Rebag, a luxury-resale platform, announced $15 million in Series D Funding, which will bring its total funding raised to $68 million. The investment, led by private-equity firm Novator, included existing investor General Catalyst. The investment will build its technology infrastructure, said Charles Gorra, Rebag’s founder and chief executive officer. “We believe the current environment is going to accelerate the transition toward resale. At Rebag, we built a brand and a platform that can cater to that growing audience. New opportunities will arise, and we are gearing up to capitalize on the secular trends toward resale ubiquity,” Gorra said.
YKK Corporation of America will be expanding its array of products for personal protective equipment made by U.S. manufacturers, said Jim Reed, YKK’s president. “The YKK team is turning to our corporate philosophy for guidance—the ‘Cycle of Goodness,’ which teaches us that ‘no one prospers without rendering benefit to others,’” he said. YKK products include zippers and a variety of metal wire, hook-and-loop, injection-molded plastic parts, webbing, snaps, closures, and buttons. They can be used for items such as surgical gowns and HAZMAT suits.
Simon G. Jewelry, headquartered in Glendale, Calif., announced that it opened its first direct-to-consumer channel at simongjewelry.com on May 11. A portion of proceeds from the new channel’s sales will be directed to bricks-and-mortar jewelry stores located near to individual consumers making purchases, said Zaven Ghanimian, Simon G.’s CEO. “Our retail partners are the foundation of our business, and to make an extreme adjustment would have to positively impact them.
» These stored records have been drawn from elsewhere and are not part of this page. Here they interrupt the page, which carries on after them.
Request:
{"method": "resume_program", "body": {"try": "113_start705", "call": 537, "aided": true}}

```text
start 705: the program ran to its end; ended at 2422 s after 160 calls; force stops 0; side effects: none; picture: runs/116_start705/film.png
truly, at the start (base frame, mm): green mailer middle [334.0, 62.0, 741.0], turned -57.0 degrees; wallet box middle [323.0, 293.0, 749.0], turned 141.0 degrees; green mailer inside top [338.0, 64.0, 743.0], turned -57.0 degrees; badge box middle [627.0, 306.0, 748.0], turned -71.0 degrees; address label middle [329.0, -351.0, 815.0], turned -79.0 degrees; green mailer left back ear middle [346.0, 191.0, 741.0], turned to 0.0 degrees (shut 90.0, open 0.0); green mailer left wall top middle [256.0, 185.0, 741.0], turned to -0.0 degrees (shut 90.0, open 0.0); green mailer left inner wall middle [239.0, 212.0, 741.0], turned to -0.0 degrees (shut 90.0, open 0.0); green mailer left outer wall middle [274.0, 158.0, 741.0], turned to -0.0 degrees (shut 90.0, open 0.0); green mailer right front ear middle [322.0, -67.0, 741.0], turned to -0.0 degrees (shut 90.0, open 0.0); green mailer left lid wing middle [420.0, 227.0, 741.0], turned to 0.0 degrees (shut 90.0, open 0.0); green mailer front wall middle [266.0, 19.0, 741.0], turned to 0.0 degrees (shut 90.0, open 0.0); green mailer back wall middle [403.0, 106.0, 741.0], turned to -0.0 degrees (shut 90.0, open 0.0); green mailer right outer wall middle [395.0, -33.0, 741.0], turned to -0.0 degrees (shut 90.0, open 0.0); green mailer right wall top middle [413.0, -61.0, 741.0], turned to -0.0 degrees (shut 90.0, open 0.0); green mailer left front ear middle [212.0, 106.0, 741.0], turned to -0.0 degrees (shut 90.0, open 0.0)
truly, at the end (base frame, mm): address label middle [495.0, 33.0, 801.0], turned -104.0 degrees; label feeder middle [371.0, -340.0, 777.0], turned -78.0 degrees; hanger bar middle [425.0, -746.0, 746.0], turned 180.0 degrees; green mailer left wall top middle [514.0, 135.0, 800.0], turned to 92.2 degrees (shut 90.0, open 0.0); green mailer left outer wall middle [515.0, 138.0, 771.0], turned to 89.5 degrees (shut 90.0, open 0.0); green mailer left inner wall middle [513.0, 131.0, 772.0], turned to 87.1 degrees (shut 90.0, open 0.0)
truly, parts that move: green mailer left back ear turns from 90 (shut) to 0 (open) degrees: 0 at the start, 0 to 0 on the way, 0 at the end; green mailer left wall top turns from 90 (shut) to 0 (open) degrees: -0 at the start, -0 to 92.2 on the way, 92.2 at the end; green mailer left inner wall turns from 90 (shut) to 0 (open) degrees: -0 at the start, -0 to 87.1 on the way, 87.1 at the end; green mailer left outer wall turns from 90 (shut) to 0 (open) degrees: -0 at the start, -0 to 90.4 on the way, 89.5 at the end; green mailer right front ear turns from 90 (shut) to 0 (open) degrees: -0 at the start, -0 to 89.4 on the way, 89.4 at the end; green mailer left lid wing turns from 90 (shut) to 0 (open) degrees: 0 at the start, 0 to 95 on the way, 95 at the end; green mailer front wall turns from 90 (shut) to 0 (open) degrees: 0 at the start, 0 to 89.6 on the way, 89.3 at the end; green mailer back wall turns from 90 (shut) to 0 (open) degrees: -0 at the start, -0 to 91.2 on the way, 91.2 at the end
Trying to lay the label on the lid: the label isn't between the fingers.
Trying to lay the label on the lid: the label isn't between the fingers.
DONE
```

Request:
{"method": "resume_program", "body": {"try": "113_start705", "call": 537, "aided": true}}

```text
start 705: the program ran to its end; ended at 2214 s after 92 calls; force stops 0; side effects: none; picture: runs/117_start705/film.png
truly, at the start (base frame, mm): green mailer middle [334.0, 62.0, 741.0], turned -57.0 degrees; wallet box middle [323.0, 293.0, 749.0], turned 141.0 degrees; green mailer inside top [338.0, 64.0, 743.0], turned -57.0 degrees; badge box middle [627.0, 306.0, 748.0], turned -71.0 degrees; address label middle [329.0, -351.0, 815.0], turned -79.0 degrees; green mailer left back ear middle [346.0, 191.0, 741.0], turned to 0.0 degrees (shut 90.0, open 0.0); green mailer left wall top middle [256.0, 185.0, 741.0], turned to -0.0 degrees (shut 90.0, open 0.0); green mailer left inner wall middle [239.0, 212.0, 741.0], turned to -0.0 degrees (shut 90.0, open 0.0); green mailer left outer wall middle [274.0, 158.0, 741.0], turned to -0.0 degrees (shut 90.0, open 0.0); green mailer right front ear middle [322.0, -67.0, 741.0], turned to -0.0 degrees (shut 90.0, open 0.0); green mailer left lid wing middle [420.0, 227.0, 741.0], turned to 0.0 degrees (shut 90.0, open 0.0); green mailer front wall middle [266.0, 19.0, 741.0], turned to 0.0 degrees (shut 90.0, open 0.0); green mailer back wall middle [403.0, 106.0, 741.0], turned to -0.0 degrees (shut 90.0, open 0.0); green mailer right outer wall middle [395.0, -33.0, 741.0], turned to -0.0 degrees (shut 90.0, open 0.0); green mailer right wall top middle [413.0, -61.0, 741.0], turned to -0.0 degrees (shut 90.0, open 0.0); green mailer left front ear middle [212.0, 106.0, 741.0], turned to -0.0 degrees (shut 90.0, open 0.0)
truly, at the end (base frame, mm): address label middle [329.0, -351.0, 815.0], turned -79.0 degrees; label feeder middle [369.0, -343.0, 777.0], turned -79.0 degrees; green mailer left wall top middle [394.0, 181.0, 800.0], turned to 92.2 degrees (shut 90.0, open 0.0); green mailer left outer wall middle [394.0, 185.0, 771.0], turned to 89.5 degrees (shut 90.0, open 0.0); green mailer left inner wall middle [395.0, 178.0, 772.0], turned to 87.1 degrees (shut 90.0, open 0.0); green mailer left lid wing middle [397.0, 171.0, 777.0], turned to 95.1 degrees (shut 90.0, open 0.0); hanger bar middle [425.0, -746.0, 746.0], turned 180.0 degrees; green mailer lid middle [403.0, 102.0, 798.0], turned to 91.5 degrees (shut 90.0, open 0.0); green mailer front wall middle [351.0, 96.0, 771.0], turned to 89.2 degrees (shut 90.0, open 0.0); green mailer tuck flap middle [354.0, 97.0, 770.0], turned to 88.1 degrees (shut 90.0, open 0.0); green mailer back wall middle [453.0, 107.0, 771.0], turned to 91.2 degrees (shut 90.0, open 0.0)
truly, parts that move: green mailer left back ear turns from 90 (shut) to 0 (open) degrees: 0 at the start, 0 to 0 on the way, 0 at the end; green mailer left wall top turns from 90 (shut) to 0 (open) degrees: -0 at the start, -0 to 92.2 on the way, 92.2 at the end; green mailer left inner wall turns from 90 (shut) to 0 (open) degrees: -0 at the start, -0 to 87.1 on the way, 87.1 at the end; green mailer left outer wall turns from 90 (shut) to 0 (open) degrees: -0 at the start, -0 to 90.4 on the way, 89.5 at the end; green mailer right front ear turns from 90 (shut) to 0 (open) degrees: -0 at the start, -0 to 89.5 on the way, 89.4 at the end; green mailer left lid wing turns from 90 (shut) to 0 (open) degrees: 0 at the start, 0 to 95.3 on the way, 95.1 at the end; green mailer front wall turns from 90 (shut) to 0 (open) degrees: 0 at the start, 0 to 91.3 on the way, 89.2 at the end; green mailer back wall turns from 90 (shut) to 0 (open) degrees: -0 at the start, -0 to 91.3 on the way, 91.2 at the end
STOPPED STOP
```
We came up with a strategy that gives the consumer direct access but still benefits those bricks-and-mortars that built our business,” he said.
John Varvatos Enterprises filed for Chapter 11 bankruptcy May 6 at U.S. Bankruptcy Court in the District of Delaware. The New York–headquartered Varvatos is more than $140 million in debt. The bankruptcy is part of a plan to sell the company to an affiliate of Lion Capital LLP, which is an existing Varvatos investor, according to a brand statement. The Varvatos brand is observing its 20th anniversary this year. It cultivated a reputation for high-end men’s casualwear and suiting, as well as marketing campaigns that featured rock stars such as Iggy Pop and the band Kiss.